Ahab’s second full length The Divinity of Oceans is the third in their Nantucket Trilogy of musical releases based off of New England whaling narratives. The first being their long out of print EP “The Oath”, the 2006 album Call of the Wretched Sea, and now The Divinity of Oceans.
A friend of mine got me into them through their previous album based off of Moby Dick. The influence of the book over the album is such to where some of the lyrics are pulled directly from Melville’s text and essentially set to music. The album and band’s music is self-stylized “Nautical Funeral Doom Metal” which means that it’s slow and deliberate metal which rather than trying to flay the silken flesh from your alabaster bones, attempts to crush you with despair and the inevitability of life’s cold end with an obvious nautical twist to the Doom Metal genre. Musicians clearly not content to keep remaking Black Sabbath records like others in the genre.
Call of the Wretched Sea was a revelation for me. I have a tendency to avoid gimmicky music so an album based of Moby Dick performed by a German band had a bit of an uphill struggle to gain my interest. Yet the strength of lyrics and music coupled with a “hollow” production enveloped me and allowed me to feel what it would be like to be on a ship headed to an uncertain fate. Choppy riffs were interspersed with almost ambient elements that sounded as though they had been recorded beneath the sea. Even the growled vocals, an affectation I typically despise, matched the theme and tone of the project and it was as though Neptune himself were relaying the tale of the doomed sailors to you while also coupled with clean singing and what came across as chants from the ghosts of dead sailors. It was amazing and it was unique and it introduced me to the Funeral aspect of Doom metal which I hadn’t really heard before. So I eagerly anticipated this release.
The Divinity of Oceans opens in media res with the nearly thirteen minute song “Yet Another Raft of the Medusa (Pollard’s Weakness)” based on Narrative of the Most Extraordinary and Distressing Shipwreck of the Whale ship Essex by Owen Chase, said to be the inspiration for Moby Dick, Melville having been given a copy of by the author’s son. The song is about a ship attacked by a sperm whale and the tragedies befalling the crew while ALSO drawing allusion to the famous French Romantic painting The Raft of the Medusa that depicts another nautical tragedy that also devolved into cannibalism. However, the album does not ever mention the attack explicitly devoting the whole of it to some unknown time afterwards where the crew’s fate has already seemingly been decided.
The songs then go through the mental state of what it must have been like to be on the rafts as sailors curse their fate and God and given into despair, as sailors ironically recall dark songs sung in happier days “Death to the living, Long life to the killers, Success to sailor’s wives And greasy luck to whalers” Then with what feels like an inevitability in the tale, the crews, months at sea, then resort to cannibalism.
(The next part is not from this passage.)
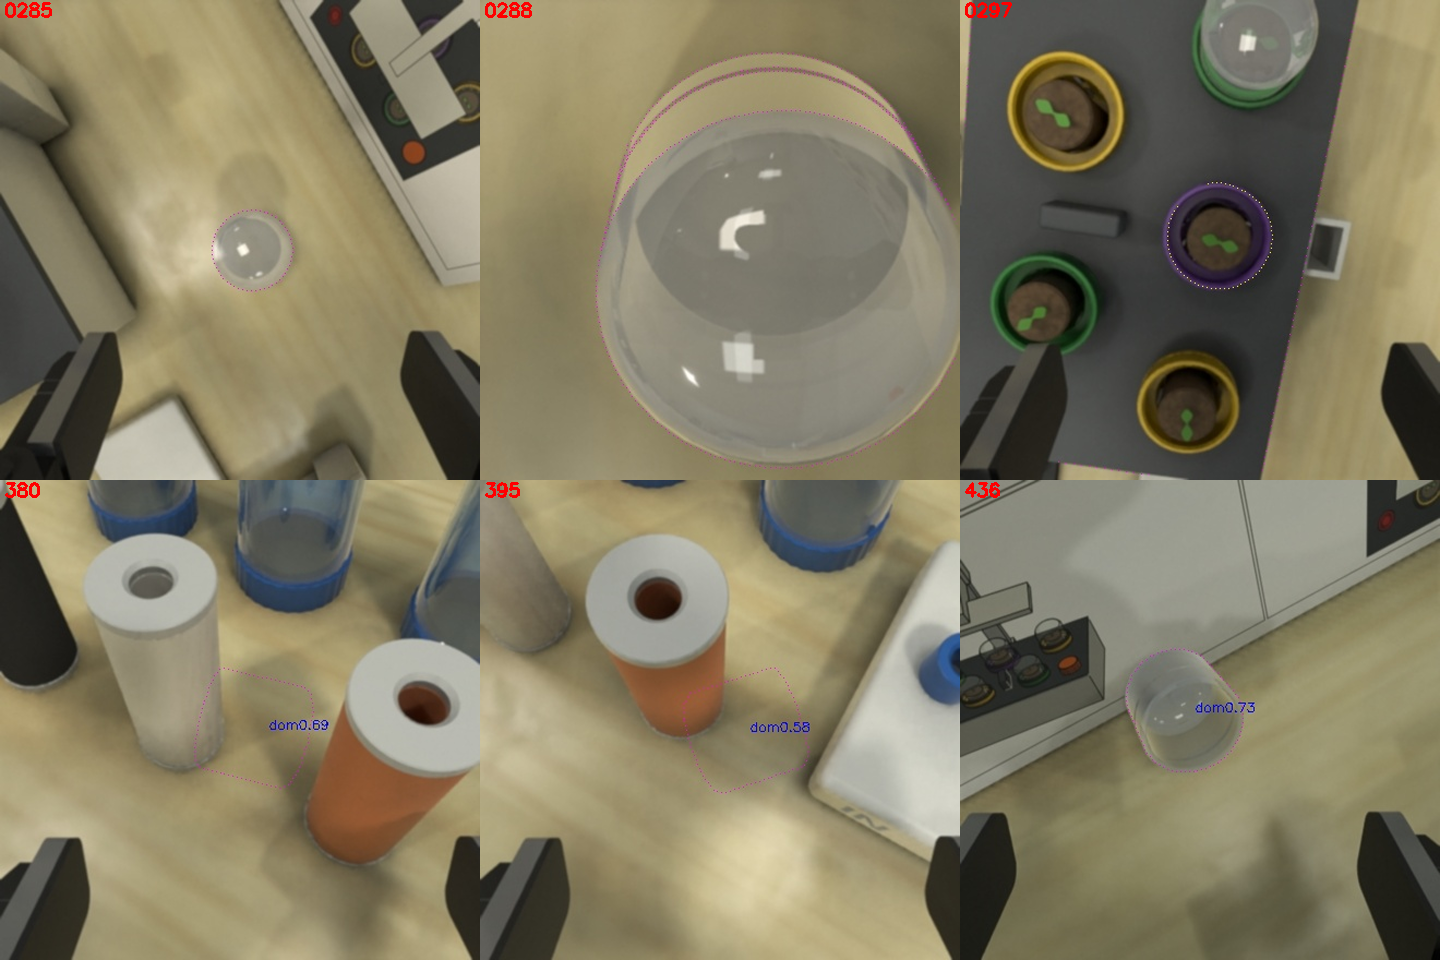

The music for this album is amazing with riffs becoming themes that are built upon and recalled and reworked later on. As the tracks “Redemption Lost” and “Tombstone Carousal” utilize similar musical cues and structure to play against each other while also leading to the final song on the album “Nickerson’s Theme” which pulls together the various elements that had been running through the album into an excellent conclusion. There is the return of the growled vocals, but there is also a great deal more clear singing utilized as well. The music goes through slow almost ambient portions to blast beats hidden beneath the layers of guitar and bass and wails of despair.
The production and songwriting are top notch, where the previous album felt a bit hollow, this one feels full and expansive, not as though you are trapped in a ship, but rather that you are trapped on a raft with nothing but your dead companions for company and your memories of a better life as you are lost in your own mind and your own sins. This is a heady album and is worth a listen even if you do not consider yourself a metal fan.